The year was 1929 and a band of monks left the motherhouse in Belgium to bring their tenet of work and prayer to China. They landed in the northern part of the country and established a modest school to train a handful of young men for the priesthood. Famine eventually drove them south. A new home in Chengdu, where they hoped to build an East-West cultural center, lasted only two years before Communists expelled them.

But the Benedictines, Father Vincent says, pride themselves on resilience. He recalls the history of Monte Cassino, the Italian hilltop fortress that Benedict chose as his home 14 centuries ago. It was destroyed by the Lombards and the Saracens and then by the U.S. Army in World War II, only to be rebuilt each time. The abbey's motto is "Struck down, it will live again."

So, displaced from China, the monks determined to find a new life.

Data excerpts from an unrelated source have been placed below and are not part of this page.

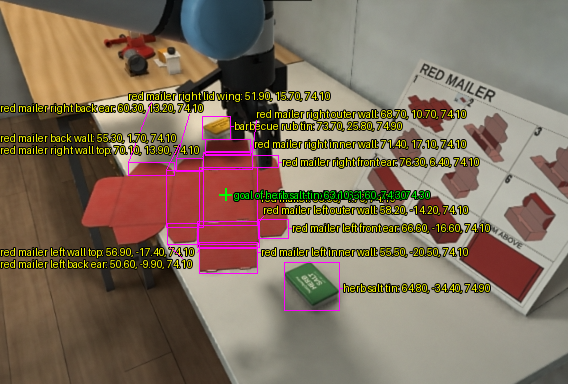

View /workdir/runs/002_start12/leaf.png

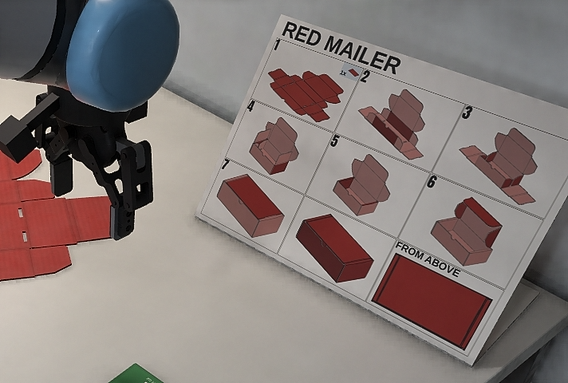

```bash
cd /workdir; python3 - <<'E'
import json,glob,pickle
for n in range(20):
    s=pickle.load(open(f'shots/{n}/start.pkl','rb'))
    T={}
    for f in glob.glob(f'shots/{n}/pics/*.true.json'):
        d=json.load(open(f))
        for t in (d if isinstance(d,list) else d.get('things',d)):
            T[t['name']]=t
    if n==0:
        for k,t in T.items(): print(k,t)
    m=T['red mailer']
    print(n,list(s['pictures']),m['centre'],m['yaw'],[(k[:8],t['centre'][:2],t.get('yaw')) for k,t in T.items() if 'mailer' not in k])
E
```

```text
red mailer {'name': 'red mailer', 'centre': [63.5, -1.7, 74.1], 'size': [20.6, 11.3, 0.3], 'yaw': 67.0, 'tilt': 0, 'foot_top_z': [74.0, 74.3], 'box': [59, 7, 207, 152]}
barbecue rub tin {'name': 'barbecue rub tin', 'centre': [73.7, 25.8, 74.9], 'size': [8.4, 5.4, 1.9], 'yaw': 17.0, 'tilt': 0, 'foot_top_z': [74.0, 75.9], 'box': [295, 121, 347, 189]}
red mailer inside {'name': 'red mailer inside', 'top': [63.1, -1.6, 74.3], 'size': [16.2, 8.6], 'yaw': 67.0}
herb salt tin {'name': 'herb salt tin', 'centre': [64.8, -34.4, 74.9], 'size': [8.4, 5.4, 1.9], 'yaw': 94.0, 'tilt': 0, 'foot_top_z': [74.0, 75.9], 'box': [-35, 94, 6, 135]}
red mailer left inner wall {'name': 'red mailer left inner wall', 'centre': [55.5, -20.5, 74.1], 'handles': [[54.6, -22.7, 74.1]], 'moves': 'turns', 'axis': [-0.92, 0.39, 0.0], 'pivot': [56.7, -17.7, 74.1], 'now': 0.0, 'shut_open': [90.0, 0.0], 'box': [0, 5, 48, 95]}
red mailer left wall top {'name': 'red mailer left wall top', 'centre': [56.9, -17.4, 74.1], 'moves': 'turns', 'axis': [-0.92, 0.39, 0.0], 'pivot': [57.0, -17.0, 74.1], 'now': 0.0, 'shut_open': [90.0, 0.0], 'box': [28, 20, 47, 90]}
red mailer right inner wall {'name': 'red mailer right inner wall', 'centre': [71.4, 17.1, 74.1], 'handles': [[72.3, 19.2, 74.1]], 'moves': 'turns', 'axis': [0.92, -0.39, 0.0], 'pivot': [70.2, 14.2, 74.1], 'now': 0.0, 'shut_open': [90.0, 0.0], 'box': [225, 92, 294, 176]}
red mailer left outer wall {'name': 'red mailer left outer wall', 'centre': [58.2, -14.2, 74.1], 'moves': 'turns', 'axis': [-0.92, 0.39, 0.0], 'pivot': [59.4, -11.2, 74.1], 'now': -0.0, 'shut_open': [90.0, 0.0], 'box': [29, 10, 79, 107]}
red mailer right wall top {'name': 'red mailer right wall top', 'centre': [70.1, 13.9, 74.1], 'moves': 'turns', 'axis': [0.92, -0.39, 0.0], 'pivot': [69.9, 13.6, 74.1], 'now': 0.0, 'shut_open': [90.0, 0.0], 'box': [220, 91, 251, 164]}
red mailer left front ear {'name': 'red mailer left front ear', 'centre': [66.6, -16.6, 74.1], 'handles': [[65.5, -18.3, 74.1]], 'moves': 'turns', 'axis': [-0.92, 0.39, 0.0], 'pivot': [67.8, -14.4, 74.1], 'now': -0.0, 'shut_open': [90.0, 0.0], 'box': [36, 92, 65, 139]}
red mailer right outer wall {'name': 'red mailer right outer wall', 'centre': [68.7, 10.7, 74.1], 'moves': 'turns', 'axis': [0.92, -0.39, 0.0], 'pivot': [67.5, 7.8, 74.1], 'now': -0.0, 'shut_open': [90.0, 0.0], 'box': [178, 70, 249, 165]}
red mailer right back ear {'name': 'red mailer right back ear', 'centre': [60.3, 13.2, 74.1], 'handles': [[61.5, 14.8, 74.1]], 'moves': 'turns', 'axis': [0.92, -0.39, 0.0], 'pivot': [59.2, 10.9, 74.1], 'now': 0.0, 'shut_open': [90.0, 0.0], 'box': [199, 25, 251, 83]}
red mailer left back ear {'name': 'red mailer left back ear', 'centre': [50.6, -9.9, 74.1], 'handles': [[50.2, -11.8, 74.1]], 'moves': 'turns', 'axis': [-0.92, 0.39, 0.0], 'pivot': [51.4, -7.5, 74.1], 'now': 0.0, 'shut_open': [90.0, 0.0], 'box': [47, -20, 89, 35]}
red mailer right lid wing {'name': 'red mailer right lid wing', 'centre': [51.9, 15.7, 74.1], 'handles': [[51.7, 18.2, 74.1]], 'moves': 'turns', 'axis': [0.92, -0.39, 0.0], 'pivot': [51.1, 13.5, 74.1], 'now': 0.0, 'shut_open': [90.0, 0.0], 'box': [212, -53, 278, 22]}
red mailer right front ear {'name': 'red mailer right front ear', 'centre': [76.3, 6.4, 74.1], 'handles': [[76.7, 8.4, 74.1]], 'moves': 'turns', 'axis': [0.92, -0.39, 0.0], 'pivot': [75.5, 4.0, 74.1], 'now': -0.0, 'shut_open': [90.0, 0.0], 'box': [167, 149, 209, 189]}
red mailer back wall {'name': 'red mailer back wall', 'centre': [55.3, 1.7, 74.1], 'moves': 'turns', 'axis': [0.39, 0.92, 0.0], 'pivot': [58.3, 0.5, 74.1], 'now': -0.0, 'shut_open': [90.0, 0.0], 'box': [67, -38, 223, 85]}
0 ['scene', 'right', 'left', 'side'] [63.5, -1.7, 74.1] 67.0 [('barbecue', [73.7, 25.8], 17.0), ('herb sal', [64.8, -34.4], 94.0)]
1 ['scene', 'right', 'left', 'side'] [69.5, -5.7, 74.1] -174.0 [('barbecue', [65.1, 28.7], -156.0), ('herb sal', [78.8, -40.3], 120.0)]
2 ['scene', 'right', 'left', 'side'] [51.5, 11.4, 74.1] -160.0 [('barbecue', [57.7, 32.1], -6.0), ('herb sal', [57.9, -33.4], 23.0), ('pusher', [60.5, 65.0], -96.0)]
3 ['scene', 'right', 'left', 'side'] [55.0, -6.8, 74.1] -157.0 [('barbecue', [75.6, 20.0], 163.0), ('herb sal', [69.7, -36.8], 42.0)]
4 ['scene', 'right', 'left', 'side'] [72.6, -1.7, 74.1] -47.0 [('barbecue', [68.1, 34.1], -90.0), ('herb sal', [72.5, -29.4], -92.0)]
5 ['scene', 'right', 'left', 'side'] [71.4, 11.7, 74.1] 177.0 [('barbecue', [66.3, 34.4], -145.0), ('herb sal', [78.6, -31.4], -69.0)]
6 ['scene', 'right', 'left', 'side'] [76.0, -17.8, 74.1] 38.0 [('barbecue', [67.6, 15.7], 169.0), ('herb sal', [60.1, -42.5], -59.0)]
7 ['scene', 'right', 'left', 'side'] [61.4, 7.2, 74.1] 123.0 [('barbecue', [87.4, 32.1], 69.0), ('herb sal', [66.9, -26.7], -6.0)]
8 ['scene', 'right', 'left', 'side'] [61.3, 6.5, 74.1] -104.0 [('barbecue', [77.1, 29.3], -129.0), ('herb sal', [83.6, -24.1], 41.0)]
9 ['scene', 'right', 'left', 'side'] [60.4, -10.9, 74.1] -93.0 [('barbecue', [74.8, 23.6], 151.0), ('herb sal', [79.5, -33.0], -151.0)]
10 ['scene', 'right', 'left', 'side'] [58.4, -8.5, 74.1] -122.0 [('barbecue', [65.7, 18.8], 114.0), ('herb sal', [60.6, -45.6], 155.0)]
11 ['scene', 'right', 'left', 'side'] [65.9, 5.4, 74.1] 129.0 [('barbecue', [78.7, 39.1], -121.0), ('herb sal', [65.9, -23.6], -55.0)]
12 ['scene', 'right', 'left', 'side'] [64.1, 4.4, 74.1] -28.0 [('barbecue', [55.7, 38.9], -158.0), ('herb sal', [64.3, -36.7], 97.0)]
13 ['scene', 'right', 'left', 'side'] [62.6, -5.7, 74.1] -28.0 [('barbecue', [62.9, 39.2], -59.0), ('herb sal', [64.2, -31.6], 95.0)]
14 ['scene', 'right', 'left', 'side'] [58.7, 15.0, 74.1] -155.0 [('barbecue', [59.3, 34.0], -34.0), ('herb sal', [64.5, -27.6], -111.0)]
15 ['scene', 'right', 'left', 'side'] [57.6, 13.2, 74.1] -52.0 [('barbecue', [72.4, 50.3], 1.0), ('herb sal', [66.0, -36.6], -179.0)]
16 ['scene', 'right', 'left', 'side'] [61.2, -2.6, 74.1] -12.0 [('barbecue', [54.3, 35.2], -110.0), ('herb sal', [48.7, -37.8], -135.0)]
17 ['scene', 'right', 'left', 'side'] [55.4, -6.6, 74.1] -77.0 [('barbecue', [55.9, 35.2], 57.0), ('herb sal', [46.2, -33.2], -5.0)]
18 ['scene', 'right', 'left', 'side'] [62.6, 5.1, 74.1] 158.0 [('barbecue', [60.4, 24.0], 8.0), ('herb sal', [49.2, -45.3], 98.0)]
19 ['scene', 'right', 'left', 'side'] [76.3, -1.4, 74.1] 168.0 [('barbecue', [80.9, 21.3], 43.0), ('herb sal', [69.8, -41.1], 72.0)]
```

They chose an unlikely spot.

"California," Father Vincent says. "California looks toward China. And there were no Benedictine monasteries."

The motherhouse approved, sending $50,000 for a new abbey. Father Vincent traveled alone to Los Angeles and looked at dozens of parcels before buying a 720-acre turkey ranch nestled between two ridges in the foothills of the San Gabriel Mountains.

His fellow monks arrived from all over the world, one by one.

"The very first time I came here, it was June and it was noontime," recalls Father Werner de Morchoven. "Very hot. Everything looked gray. I said, 'Vincent, this is the place you want us to be?' "

The rhythm of monastic life beats steadily over the desert's irregular breath.

Five minutes before noon Mass, newcomer Jose Julian Taborda rings a bell in the courtyard. As what is called an observant, he rings notice before each of the daily prayers and meals. Taborda wears earplugs.

Inside the chapel, the aptly named abbot, Francis Benedict, sings in a clear voice that echoes from brick floors and an open-beamed ceiling. The monks chorus their response:

Why do you boast of your wickedness, you champion of evil, planning ruin all day long, you master of deceit.

A short bow follows each mention of the Father, Son and Holy Spirit. And within this orchestration, minutes of silence follow each psalm, intermezzos for reflection.